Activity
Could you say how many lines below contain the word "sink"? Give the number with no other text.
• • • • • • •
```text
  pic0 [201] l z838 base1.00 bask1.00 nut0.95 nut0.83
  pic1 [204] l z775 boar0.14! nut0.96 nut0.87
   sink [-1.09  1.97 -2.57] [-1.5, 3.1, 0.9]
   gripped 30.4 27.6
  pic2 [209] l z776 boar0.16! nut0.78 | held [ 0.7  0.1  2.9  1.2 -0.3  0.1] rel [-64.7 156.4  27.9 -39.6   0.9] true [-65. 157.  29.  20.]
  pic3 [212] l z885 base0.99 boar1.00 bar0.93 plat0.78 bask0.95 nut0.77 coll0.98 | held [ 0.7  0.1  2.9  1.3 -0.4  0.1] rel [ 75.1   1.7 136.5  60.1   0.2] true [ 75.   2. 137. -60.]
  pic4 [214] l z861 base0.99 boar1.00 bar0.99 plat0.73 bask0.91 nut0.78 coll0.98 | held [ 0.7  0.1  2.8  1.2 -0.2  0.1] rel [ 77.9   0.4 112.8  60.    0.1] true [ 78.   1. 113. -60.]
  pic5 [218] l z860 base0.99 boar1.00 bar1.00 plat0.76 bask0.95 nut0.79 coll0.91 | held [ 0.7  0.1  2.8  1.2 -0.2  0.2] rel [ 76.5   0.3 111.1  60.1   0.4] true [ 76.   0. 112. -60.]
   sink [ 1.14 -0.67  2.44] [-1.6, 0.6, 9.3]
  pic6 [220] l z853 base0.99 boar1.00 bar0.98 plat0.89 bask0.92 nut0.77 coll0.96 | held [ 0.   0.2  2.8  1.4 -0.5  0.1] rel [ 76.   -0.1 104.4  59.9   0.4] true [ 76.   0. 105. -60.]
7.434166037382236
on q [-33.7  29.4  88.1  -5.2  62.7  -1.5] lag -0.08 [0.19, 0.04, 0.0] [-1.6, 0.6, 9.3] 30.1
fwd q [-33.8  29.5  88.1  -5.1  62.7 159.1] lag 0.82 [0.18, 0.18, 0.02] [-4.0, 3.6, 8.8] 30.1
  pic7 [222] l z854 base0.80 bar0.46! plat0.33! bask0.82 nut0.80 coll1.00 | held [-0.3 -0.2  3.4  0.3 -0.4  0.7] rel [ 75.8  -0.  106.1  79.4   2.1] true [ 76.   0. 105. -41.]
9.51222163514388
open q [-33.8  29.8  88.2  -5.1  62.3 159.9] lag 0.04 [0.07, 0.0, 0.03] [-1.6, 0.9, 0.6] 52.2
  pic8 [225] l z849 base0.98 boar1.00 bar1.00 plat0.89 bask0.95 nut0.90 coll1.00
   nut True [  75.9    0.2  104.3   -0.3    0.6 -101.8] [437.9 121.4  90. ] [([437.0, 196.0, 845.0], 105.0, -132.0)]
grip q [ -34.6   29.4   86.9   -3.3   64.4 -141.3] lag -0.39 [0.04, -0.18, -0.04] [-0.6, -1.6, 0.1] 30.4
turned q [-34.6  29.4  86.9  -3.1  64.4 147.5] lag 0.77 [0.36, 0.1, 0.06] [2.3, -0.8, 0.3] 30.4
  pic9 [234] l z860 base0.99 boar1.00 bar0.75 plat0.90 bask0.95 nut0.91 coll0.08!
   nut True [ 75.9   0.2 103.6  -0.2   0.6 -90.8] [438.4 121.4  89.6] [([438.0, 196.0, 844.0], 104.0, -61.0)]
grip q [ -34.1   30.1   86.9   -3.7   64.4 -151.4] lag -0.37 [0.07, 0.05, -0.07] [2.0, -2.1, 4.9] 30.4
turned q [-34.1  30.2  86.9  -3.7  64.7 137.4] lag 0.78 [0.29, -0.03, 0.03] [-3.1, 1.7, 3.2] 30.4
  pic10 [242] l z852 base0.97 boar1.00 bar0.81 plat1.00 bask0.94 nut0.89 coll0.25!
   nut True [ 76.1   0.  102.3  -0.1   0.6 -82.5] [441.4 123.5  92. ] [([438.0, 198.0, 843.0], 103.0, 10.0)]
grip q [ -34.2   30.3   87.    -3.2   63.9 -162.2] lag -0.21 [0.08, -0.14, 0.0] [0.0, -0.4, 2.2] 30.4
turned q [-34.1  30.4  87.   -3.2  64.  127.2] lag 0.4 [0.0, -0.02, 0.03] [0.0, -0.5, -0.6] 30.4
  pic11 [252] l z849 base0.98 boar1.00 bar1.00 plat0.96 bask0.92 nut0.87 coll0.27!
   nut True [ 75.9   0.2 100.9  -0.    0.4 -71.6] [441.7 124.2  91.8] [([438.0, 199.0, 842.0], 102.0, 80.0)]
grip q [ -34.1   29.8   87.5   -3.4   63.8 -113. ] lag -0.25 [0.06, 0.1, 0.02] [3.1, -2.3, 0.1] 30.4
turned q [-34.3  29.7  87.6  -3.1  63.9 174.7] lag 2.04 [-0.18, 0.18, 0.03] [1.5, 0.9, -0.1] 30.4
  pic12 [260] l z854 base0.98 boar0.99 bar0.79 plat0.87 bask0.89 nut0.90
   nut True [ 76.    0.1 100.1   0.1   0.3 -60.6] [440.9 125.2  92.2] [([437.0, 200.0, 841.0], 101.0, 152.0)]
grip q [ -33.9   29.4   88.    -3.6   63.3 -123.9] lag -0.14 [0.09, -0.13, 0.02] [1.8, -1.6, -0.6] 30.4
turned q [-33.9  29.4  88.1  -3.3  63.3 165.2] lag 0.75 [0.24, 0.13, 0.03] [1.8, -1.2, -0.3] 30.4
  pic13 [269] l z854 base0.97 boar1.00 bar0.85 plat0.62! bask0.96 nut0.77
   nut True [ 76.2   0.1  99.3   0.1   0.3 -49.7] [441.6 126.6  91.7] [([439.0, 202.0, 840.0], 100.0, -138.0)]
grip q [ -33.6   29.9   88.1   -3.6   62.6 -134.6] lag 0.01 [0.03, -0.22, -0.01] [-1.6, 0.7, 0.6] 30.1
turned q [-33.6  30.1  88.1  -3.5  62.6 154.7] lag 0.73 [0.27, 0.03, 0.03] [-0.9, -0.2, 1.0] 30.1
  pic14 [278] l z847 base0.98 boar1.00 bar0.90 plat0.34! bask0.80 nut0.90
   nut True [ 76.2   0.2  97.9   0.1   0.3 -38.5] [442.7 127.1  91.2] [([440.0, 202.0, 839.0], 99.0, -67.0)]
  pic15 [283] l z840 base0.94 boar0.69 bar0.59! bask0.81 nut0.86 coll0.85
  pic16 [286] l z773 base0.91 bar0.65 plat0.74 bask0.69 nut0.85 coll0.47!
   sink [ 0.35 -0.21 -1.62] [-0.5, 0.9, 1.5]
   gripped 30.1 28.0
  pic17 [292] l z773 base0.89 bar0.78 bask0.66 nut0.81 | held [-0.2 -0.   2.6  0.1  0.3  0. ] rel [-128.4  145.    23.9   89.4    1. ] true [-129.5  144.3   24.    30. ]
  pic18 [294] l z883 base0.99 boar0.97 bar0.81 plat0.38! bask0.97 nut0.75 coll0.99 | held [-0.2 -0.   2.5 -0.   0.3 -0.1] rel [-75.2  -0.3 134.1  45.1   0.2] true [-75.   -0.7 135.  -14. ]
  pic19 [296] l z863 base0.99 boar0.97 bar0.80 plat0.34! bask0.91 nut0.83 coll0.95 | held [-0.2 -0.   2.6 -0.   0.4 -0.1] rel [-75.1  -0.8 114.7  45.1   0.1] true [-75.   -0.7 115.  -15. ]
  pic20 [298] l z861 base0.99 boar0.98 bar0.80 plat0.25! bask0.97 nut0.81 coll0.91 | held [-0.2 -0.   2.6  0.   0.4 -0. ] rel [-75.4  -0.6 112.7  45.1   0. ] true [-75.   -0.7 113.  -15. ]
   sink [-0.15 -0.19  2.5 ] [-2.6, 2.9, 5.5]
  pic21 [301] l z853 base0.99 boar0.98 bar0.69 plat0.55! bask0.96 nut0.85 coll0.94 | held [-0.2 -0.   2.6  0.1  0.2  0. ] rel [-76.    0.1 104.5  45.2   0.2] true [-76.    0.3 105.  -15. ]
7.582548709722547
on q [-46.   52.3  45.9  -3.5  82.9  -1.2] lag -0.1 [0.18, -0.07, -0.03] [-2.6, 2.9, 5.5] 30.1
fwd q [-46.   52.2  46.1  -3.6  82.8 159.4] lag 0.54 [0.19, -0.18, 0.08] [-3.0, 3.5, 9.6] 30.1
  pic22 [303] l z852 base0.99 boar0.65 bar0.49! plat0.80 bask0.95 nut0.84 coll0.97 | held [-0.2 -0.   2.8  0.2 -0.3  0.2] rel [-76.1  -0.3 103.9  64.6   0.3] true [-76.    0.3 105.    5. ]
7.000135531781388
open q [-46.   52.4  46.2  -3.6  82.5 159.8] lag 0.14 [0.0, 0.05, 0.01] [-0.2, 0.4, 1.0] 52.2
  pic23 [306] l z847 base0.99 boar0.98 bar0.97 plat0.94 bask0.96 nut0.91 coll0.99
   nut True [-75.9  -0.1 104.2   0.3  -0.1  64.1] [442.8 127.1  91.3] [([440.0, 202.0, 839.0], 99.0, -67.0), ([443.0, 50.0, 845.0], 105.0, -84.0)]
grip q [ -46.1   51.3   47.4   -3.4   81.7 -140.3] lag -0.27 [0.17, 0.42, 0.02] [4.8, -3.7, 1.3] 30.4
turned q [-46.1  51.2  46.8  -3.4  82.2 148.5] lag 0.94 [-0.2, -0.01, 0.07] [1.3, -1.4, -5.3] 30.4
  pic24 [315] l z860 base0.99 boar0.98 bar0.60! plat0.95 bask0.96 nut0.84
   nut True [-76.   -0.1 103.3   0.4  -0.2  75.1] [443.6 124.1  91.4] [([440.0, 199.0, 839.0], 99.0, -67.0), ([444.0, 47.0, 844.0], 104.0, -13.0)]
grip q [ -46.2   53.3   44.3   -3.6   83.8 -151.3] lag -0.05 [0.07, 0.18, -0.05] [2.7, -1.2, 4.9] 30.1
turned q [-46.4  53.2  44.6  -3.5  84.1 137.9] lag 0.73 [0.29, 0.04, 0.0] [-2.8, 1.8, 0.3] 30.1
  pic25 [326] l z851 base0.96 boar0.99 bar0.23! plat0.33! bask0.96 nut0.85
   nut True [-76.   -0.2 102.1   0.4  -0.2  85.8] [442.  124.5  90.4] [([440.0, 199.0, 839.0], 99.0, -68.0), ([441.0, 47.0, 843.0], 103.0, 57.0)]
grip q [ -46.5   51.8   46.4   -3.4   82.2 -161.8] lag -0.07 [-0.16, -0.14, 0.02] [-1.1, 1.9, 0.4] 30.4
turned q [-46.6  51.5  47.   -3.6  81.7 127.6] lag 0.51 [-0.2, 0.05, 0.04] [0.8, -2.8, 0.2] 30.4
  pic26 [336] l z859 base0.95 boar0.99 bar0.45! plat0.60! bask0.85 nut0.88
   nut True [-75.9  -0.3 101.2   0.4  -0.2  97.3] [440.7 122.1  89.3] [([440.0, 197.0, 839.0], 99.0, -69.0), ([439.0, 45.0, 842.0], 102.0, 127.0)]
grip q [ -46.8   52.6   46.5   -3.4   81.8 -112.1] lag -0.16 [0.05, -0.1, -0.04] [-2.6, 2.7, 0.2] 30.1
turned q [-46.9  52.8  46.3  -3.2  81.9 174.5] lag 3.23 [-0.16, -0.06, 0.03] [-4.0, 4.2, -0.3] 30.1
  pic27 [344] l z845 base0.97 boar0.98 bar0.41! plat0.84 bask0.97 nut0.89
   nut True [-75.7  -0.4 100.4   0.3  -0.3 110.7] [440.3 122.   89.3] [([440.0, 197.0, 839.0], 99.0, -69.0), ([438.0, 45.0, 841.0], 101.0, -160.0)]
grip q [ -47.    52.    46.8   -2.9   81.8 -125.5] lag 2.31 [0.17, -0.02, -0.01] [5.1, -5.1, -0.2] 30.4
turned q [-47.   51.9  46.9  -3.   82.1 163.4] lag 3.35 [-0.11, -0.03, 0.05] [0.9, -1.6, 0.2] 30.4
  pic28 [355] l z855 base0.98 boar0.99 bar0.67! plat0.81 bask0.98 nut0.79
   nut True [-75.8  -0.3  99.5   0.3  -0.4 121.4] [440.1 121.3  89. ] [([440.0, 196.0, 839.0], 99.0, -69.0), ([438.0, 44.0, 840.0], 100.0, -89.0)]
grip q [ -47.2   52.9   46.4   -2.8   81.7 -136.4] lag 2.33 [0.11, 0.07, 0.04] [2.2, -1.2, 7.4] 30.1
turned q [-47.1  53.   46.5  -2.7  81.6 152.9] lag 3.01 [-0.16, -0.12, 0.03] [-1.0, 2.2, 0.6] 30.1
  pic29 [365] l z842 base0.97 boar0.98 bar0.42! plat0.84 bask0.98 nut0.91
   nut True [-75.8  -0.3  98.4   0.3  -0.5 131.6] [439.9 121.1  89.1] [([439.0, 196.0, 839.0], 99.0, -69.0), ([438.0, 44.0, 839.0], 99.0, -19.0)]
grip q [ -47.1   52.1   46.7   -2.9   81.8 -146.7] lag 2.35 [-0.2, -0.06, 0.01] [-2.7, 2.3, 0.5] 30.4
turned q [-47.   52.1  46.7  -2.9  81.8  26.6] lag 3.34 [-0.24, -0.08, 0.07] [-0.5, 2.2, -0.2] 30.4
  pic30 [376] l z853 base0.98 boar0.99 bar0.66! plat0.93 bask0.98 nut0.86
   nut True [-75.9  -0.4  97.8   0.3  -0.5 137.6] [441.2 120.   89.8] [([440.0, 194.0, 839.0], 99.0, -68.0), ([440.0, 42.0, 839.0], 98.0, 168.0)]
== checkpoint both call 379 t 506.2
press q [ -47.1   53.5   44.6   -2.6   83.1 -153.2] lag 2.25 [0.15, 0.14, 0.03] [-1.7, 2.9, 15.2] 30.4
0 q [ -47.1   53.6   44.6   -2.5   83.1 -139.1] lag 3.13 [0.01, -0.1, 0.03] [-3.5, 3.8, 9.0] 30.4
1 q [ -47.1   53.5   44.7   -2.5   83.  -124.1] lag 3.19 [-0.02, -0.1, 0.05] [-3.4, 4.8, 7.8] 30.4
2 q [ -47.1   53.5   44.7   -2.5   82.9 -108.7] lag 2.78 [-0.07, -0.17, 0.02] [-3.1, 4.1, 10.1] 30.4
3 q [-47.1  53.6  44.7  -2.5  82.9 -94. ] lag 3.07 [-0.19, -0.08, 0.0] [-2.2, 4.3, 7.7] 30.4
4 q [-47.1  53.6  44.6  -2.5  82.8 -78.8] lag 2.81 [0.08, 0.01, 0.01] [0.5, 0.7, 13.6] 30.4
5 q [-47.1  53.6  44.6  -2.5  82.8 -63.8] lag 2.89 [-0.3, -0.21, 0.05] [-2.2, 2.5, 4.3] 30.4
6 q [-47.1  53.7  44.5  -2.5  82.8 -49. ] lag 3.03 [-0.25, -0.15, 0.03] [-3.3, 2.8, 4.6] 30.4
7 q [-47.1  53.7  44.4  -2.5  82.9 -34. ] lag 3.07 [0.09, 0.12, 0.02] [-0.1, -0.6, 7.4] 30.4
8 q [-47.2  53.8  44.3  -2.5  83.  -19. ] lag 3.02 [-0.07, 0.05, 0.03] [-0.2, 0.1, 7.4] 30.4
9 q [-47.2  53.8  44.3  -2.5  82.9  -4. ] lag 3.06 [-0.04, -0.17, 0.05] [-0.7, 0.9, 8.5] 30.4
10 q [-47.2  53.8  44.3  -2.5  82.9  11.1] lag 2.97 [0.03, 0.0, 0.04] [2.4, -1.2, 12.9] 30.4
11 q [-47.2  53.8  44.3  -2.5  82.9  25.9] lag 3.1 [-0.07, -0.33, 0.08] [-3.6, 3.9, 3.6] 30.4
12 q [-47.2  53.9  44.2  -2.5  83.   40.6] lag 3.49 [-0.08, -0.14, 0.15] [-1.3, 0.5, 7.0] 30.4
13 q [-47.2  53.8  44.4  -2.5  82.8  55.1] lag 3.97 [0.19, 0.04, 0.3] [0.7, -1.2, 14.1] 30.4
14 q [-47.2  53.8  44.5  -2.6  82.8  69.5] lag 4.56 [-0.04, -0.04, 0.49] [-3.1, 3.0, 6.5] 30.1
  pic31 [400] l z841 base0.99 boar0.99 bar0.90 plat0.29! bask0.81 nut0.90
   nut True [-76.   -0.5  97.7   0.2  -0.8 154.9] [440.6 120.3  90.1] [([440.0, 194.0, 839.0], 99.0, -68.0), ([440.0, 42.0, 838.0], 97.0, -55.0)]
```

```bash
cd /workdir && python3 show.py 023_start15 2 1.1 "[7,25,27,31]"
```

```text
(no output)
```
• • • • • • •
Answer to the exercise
4